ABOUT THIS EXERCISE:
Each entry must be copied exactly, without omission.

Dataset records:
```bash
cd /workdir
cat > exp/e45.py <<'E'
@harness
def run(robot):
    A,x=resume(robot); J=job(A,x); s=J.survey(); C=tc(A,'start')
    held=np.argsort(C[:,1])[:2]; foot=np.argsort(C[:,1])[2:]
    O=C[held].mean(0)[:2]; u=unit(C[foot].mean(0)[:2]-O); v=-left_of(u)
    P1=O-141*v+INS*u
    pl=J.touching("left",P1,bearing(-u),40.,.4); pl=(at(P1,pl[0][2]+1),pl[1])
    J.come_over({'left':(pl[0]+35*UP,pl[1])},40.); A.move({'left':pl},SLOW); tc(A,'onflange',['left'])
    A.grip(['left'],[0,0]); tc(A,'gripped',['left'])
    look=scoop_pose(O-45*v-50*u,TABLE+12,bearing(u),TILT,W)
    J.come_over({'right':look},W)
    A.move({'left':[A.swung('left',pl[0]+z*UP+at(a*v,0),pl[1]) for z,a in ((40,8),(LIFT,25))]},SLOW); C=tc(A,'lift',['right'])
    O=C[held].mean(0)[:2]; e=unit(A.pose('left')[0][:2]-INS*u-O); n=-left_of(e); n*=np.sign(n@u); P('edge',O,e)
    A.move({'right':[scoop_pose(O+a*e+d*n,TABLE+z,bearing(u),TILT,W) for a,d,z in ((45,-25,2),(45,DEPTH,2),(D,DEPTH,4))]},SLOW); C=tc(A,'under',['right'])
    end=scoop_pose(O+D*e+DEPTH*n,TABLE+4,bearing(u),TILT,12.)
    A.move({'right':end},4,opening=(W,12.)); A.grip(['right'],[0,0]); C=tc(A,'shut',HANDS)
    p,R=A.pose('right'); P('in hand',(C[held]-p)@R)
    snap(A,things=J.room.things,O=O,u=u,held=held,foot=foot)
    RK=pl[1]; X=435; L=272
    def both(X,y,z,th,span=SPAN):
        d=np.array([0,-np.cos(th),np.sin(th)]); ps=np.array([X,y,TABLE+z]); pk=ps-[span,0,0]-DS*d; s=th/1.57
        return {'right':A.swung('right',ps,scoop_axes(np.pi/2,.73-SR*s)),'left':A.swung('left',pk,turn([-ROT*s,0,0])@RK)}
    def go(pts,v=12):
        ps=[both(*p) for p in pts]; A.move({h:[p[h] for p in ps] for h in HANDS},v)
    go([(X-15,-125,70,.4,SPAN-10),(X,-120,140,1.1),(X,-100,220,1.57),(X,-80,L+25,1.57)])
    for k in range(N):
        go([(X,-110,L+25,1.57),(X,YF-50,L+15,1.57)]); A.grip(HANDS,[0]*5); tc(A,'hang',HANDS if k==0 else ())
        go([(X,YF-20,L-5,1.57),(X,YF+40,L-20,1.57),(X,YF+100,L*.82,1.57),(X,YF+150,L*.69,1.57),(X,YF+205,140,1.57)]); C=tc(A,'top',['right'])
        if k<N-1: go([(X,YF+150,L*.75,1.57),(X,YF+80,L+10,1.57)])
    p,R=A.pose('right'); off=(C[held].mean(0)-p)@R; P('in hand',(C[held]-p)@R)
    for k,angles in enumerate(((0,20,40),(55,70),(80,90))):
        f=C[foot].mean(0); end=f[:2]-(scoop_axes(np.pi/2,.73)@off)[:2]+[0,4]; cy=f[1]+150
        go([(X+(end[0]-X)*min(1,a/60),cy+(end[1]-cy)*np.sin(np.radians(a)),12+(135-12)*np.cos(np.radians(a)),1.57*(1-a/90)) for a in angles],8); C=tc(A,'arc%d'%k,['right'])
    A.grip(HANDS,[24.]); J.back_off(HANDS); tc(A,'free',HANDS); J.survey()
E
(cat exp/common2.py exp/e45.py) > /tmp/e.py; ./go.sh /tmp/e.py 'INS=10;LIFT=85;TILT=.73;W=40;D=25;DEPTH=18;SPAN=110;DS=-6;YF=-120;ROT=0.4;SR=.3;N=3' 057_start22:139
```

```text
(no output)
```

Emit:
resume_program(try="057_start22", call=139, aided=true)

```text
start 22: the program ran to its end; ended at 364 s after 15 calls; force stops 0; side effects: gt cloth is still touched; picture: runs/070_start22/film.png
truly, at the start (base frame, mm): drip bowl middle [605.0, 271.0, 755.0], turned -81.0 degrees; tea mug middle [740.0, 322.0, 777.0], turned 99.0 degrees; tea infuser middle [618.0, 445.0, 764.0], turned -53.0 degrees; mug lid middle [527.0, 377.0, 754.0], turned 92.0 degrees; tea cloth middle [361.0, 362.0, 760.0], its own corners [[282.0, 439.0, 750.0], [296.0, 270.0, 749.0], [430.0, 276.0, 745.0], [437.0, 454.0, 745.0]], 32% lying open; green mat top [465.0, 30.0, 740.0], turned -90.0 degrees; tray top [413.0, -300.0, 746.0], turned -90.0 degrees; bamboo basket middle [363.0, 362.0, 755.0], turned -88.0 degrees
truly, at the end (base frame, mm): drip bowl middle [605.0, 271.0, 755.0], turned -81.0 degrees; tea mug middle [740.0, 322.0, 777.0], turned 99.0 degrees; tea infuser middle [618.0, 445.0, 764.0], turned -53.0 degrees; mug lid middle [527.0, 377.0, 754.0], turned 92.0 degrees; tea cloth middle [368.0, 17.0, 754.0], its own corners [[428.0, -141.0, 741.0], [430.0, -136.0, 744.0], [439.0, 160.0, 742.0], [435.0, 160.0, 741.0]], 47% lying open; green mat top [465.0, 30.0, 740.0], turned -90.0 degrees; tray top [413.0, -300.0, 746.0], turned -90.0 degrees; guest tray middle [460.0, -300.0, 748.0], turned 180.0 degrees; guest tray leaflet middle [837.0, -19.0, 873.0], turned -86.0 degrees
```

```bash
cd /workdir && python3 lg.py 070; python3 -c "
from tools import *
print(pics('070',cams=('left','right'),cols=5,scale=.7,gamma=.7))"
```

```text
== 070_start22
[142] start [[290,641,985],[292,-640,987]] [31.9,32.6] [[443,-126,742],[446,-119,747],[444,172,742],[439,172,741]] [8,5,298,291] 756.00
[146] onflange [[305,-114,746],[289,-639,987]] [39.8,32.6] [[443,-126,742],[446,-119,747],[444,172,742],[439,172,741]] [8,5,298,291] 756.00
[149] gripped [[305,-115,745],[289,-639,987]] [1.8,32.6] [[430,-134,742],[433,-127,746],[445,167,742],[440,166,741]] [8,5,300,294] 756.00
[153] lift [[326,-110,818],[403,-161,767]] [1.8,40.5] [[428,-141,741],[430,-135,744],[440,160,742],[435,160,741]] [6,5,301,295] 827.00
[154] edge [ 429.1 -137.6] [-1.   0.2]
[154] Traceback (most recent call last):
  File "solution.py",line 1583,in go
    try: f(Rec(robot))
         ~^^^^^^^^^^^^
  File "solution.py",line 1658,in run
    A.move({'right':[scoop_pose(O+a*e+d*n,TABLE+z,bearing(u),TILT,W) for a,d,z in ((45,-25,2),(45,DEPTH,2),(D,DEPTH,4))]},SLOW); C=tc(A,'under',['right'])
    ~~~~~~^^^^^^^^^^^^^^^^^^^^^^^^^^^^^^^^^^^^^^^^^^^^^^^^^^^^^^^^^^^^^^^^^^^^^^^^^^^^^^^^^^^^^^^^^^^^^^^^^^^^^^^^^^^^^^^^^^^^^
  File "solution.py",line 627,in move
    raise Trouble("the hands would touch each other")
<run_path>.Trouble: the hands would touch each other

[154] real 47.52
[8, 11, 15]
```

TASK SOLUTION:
```bash
cd /workdir
cat > exp/e45.py <<'E'
@harness
def run(robot):
    A,x=resume(robot); J=job(A,x); s=J.survey(); C=tc(A,'start')
    held=np.argsort(C[:,1])[:2]; foot=np.argsort(C[:,1])[2:]
    O=C[held].mean(0)[:2]; u=unit(C[foot].mean(0)[:2]-O); v=-left_of(u)
    P1=O-141*v+INS*u
    pl=J.touching("left",P1,bearing(-u),40.,.4); pl=(at(P1,pl[0][2]+1),pl[1])
    J.come_over({'left':(pl[0]+35*UP,pl[1])},40.); A.move({'left':pl},SLOW); tc(A,'onflange',['left'])
    A.grip(['left'],[0,0]); tc(A,'gripped',['left'])
    look=scoop_pose(O-45*v-50*u,TABLE+12,bearing(u),TILT,W)
    J.come_over({'right':look},W)
    A.move({'left':[A.swung('left',pl[0]+z*UP+at(a*v,0),pl[1]) for z,a in ((40,8),(LIFT,25))]},SLOW); C=tc(A,'lift',['right'])
    O=C[held].mean(0)[:2]; e=unit(A.pose('left')[0][:2]-INS*u-O); n=-left_of(e); n*=np.sign(n@u); P('edge',O,e)
    A.move({'right':[scoop_pose(O+a*e+d*n,TABLE+z,bearing(u),TILT,W) for a,d,z in ((45,-25,2),(45,DEPTH,2),(D,DEPTH,4))]},SLOW); C=tc(A,'under',['right'])
    end=scoop_pose(O+D*e+DEPTH*n,TABLE+4,bearing(u),TILT,12.)
    A.move({'right':end},4,opening=(W,12.)); A.grip(['right'],[0,0]); C=tc(A,'shut',HANDS)
    p,R=A.pose('right'); P('in hand',(C[held]-p)@R)
    snap(A,things=J.room.things,O=O,u=u,held=held,foot=foot)
    RK=pl[1]; X=435; L=272
    def both(X,y,z,th,span=SPAN):
        d=np.array([0,-np.cos(th),np.sin(th)]); ps=np.array([X,y,TABLE+z]); pk=ps-[span,0,0]-DS*d; s=th/1.57
        return {'right':A.swung('right',ps,scoop_axes(np.pi/2,.73-SR*s)),'left':A.swung('left',pk,turn([-ROT*s,0,0])@RK)}
    def go(pts,v=12):
        ps=[both(*p) for p in pts]; A.move({h:[p[h] for p in ps] for h in HANDS},v)
    go([(X-15,-125,70,.4,SPAN-10),(X,-120,140,1.1),(X,-100,220,1.57),(X,-80,L+25,1.57)])
    for k in range(N):
        go([(X,-110,L+25,1.57),(X,YF-50,L+15,1.57)]); A.grip(HANDS,[0]*5); tc(A,'hang',HANDS if k==0 else ())
        go([(X,YF-20,L-5,1.57),(X,YF+40,L-20,1.57),(X,YF+100,L*.82,1.57),(X,YF+150,L*.69,1.57),(X,YF+205,140,1.57)]); C=tc(A,'top',['right'])
        if k<N-1: go([(X,YF+150,L*.75,1.57),(X,YF+80,L+10,1.57)])
    p,R=A.pose('right'); off=(C[held].mean(0)-p)@R; P('in hand',(C[held]-p)@R)
    for k,angles in enumerate(((0,20,40),(55,70),(80,90))):
        f=C[foot].mean(0); end=f[:2]-(scoop_axes(np.pi/2,.73)@off)[:2]+[0,4]; cy=f[1]+150
        go([(X+(end[0]-X)*min(1,a/60),cy+(end[1]-cy)*np.sin(np.radians(a)),12+(135-12)*np.cos(np.radians(a)),1.57*(1-a/90)) for a in angles],8); C=tc(A,'arc%d'%k,['right'])
    A.grip(HANDS,[24.]); J.back_off(HANDS); tc(A,'free',HANDS); J.survey()
E
(cat exp/common2.py exp/e45.py) > /tmp/e.py; ./go.sh /tmp/e.py 'INS=10;LIFT=85;TILT=.73;W=40;D=25;DEPTH=18;SPAN=110;DS=-6;YF=-120;ROT=0.4;SR=.3;N=3' 057_start22:139
```

```text
(no output)
```

Emit:
resume_program(try="057_start22", call=139, aided=true)

```text
start 22: the program ran to its end; ended at 364 s after 15 calls; force stops 0; side effects: gt cloth is still touched; picture: runs/070_start22/film.png
truly, at the start (base frame, mm): drip bowl middle [605.0, 271.0, 755.0], turned -81.0 degrees; tea mug middle [740.0, 322.0, 777.0], turned 99.0 degrees; tea infuser middle [618.0, 445.0, 764.0], turned -53.0 degrees; mug lid middle [527.0, 377.0, 754.0], turned 92.0 degrees; tea cloth middle [361.0, 362.0, 760.0], its own corners [[282.0, 439.0, 750.0], [296.0, 270.0, 749.0], [430.0, 276.0, 745.0], [437.0, 454.0, 745.0]], 32% lying open; green mat top [465.0, 30.0, 740.0], turned -90.0 degrees; tray top [413.0, -300.0, 746.0], turned -90.0 degrees; bamboo basket middle [363.0, 362.0, 755.0], turned -88.0 degrees
truly, at the end (base frame, mm): drip bowl middle [605.0, 271.0, 755.0], turned -81.0 degrees; tea mug middle [740.0, 322.0, 777.0], turned 99.0 degrees; tea infuser middle [618.0, 445.0, 764.0], turned -53.0 degrees; mug lid middle [527.0, 377.0, 754.0], turned 92.0 degrees; tea cloth middle [368.0, 17.0, 754.0], its own corners [[428.0, -141.0, 741.0], [430.0, -136.0, 744.0], [439.0, 160.0, 742.0], [435.0, 160.0, 741.0]], 47% lying open; green mat top [465.0, 30.0, 740.0], turned -90.0 degrees; tray top [413.0, -300.0, 746.0], turned -90.0 degrees; guest tray middle [460.0, -300.0, 748.0], turned 180.0 degrees; guest tray leaflet middle [837.0, -19.0, 873.0], turned -86.0 degrees
```

```bash
cd /workdir && python3 lg.py 070; python3 -c "
from tools import *
print(pics('070',cams=('left','right'),cols=5,scale=.7,gamma=.7))"
```

```text
== 070_start22
[142] start [[290,641,985],[292,-640,987]] [31.9,32.6] [[443,-126,742],[446,-119,747],[444,172,742],[439,172,741]] [8,5,298,291] 756.00
[146] onflange [[305,-114,746],[289,-639,987]] [39.8,32.6] [[443,-126,742],[446,-119,747],[444,172,742],[439,172,741]] [8,5,298,291] 756.00
[149] gripped [[305,-115,745],[289,-639,987]] [1.8,32.6] [[430,-134,742],[433,-127,746],[445,167,742],[440,166,741]] [8,5,300,294] 756.00
[153] lift [[326,-110,818],[403,-161,767]] [1.8,40.5] [[428,-141,741],[430,-135,744],[440,160,742],[435,160,741]] [6,5,301,295] 827.00
[154] edge [ 429.1 -137.6] [-1.   0.2]
[154] Traceback (most recent call last):
  File "solution.py",line 1583,in go
    try: f(Rec(robot))
         ~^^^^^^^^^^^^
  File "solution.py",line 1658,in run
    A.move({'right':[scoop_pose(O+a*e+d*n,TABLE+z,bearing(u),TILT,W) for a,d,z in ((45,-25,2),(45,DEPTH,2),(D,DEPTH,4))]},SLOW); C=tc(A,'under',['right'])
    ~~~~~~^^^^^^^^^^^^^^^^^^^^^^^^^^^^^^^^^^^^^^^^^^^^^^^^^^^^^^^^^^^^^^^^^^^^^^^^^^^^^^^^^^^^^^^^^^^^^^^^^^^^^^^^^^^^^^^^^^^^^
  File "solution.py",line 627,in move
    raise Trouble("the hands would touch each other")
<run_path>.Trouble: the hands would touch each other

[154] real 47.52
[8, 11, 15]
```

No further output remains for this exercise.